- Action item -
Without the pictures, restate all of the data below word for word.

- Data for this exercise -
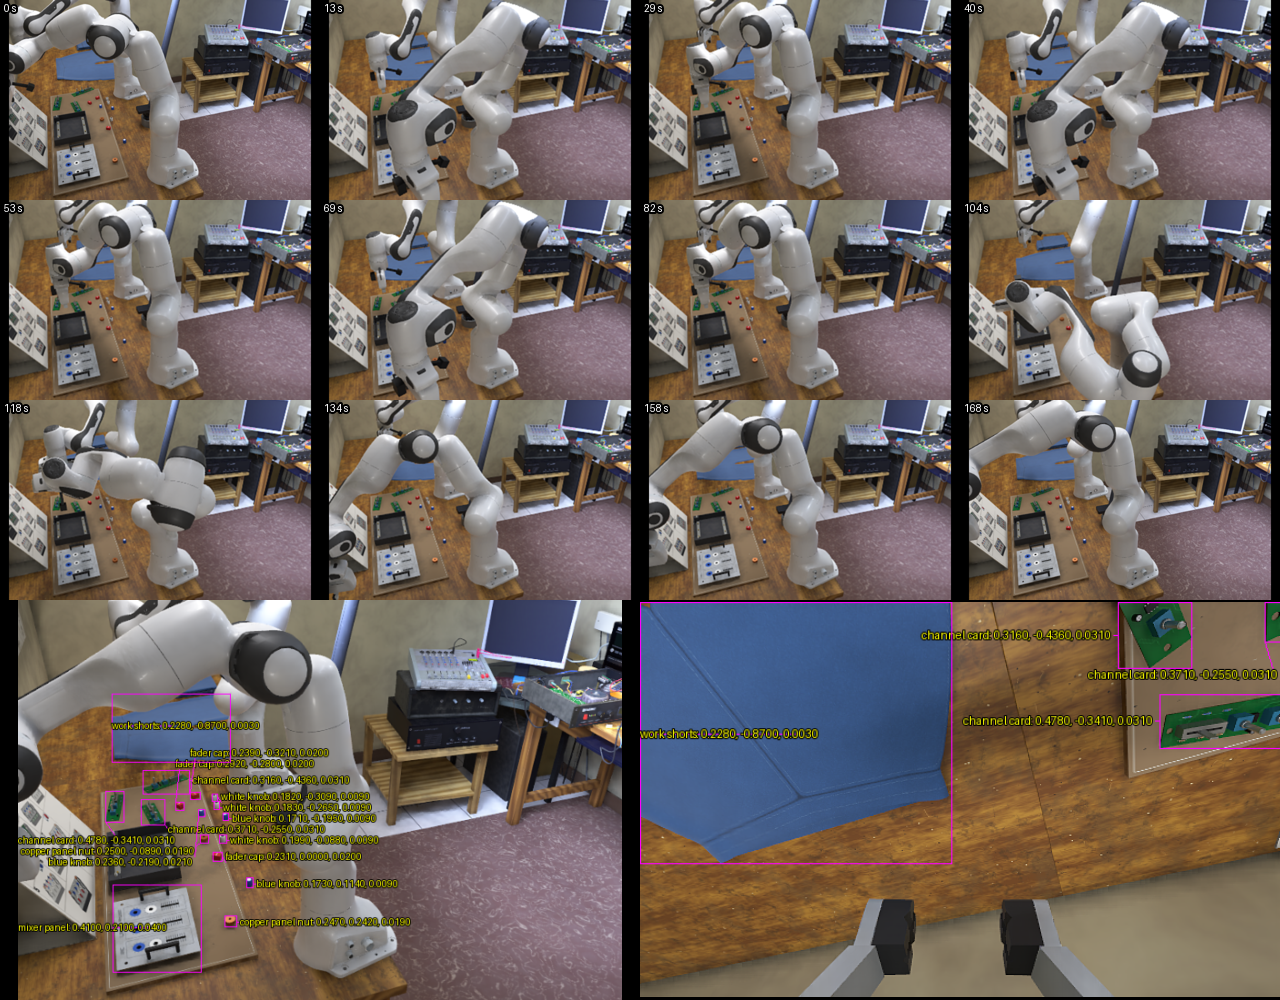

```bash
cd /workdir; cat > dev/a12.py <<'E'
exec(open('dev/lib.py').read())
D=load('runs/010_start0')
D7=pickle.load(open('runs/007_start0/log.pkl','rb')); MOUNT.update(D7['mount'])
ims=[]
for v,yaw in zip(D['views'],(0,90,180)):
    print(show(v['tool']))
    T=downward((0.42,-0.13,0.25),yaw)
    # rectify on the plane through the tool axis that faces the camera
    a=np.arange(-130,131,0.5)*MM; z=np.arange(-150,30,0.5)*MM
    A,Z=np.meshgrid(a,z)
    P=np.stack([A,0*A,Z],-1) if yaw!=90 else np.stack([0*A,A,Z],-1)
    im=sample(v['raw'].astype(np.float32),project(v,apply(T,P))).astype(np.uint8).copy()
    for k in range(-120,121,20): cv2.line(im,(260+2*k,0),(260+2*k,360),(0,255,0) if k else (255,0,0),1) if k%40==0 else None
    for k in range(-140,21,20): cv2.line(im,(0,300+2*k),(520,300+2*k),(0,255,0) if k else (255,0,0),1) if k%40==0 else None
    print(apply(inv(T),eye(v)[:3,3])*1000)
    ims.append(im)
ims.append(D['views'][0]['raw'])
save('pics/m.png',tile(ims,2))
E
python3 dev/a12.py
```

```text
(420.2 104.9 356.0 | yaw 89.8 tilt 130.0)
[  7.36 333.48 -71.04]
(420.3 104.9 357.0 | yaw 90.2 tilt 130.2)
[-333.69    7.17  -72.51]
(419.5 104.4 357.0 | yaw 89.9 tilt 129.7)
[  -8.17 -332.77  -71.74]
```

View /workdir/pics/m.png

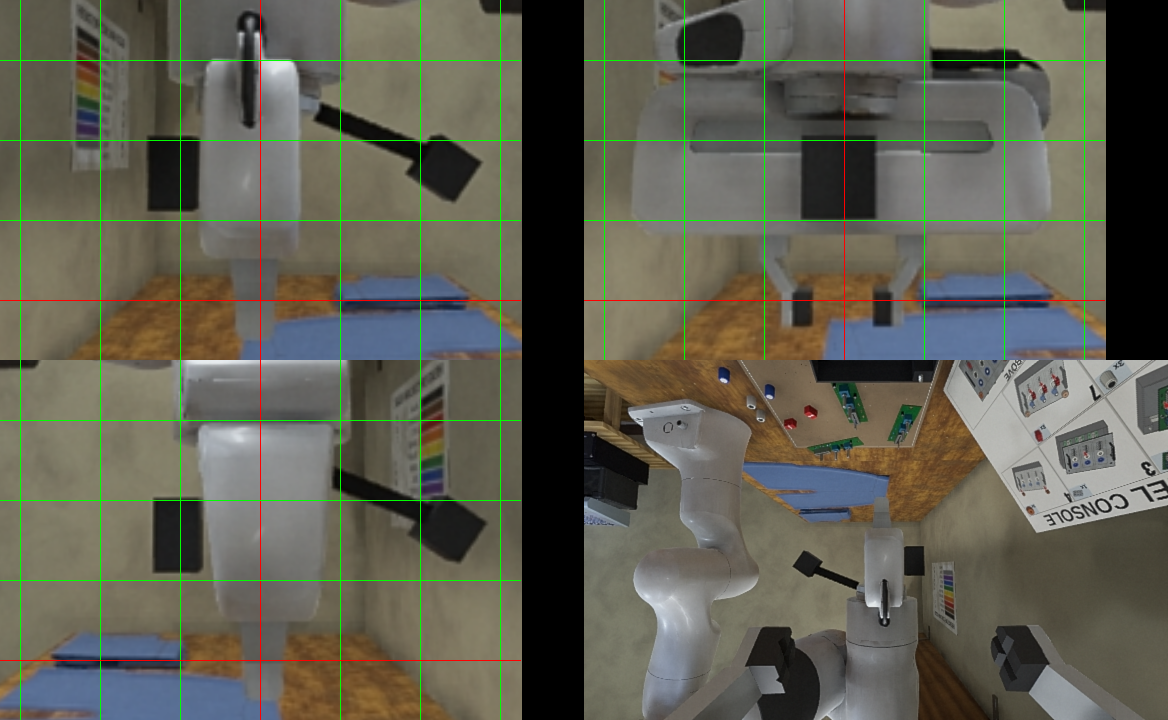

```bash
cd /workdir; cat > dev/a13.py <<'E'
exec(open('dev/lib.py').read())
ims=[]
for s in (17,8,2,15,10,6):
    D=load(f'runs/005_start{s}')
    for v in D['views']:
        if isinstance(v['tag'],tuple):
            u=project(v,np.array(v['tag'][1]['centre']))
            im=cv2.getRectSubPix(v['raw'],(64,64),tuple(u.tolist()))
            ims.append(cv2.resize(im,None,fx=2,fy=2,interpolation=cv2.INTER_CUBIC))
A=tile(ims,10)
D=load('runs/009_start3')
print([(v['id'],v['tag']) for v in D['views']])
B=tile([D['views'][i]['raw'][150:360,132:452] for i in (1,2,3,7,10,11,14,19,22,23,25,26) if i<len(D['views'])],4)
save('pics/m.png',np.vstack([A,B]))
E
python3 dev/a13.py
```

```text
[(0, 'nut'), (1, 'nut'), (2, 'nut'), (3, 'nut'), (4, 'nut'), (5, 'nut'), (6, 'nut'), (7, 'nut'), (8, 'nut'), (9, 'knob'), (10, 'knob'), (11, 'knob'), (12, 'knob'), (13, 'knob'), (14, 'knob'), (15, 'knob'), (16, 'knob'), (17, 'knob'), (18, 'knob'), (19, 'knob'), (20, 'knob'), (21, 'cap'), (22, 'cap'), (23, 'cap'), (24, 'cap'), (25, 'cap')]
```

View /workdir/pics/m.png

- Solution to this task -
```bash
cd /workdir; cat > dev/a12.py <<'E'
exec(open('dev/lib.py').read())
D=load('runs/010_start0')
D7=pickle.load(open('runs/007_start0/log.pkl','rb')); MOUNT.update(D7['mount'])
ims=[]
for v,yaw in zip(D['views'],(0,90,180)):
    print(show(v['tool']))
    T=downward((0.42,-0.13,0.25),yaw)
    # rectify on the plane through the tool axis that faces the camera
    a=np.arange(-130,131,0.5)*MM; z=np.arange(-150,30,0.5)*MM
    A,Z=np.meshgrid(a,z)
    P=np.stack([A,0*A,Z],-1) if yaw!=90 else np.stack([0*A,A,Z],-1)
    im=sample(v['raw'].astype(np.float32),project(v,apply(T,P))).astype(np.uint8).copy()
    for k in range(-120,121,20): cv2.line(im,(260+2*k,0),(260+2*k,360),(0,255,0) if k else (255,0,0),1) if k%40==0 else None
    for k in range(-140,21,20): cv2.line(im,(0,300+2*k),(520,300+2*k),(0,255,0) if k else (255,0,0),1) if k%40==0 else None
    print(apply(inv(T),eye(v)[:3,3])*1000)
    ims.append(im)
ims.append(D['views'][0]['raw'])
save('pics/m.png',tile(ims,2))
E
python3 dev/a12.py
```

```text
(420.2 104.9 356.0 | yaw 89.8 tilt 130.0)
[  7.36 333.48 -71.04]
(420.3 104.9 357.0 | yaw 90.2 tilt 130.2)
[-333.69    7.17  -72.51]
(419.5 104.4 357.0 | yaw 89.9 tilt 129.7)
[  -8.17 -332.77  -71.74]
```

View /workdir/pics/m.png


```bash
cd /workdir; cat > dev/a13.py <<'E'
exec(open('dev/lib.py').read())
ims=[]
for s in (17,8,2,15,10,6):
    D=load(f'runs/005_start{s}')
    for v in D['views']:
        if isinstance(v['tag'],tuple):
            u=project(v,np.array(v['tag'][1]['centre']))
            im=cv2.getRectSubPix(v['raw'],(64,64),tuple(u.tolist()))
            ims.append(cv2.resize(im,None,fx=2,fy=2,interpolation=cv2.INTER_CUBIC))
A=tile(ims,10)
D=load('runs/009_start3')
print([(v['id'],v['tag']) for v in D['views']])
B=tile([D['views'][i]['raw'][150:360,132:452] for i in (1,2,3,7,10,11,14,19,22,23,25,26) if i<len(D['views'])],4)
save('pics/m.png',np.vstack([A,B]))
E
python3 dev/a13.py
```

```text
[(0, 'nut'), (1, 'nut'), (2, 'nut'), (3, 'nut'), (4, 'nut'), (5, 'nut'), (6, 'nut'), (7, 'nut'), (8, 'nut'), (9, 'knob'), (10, 'knob'), (11, 'knob'), (12, 'knob'), (13, 'knob'), (14, 'knob'), (15, 'knob'), (16, 'knob'), (17, 'knob'), (18, 'knob'), (19, 'knob'), (20, 'knob'), (21, 'cap'), (22, 'cap'), (23, 'cap'), (24, 'cap'), (25, 'cap')]
```

View /workdir/pics/m.png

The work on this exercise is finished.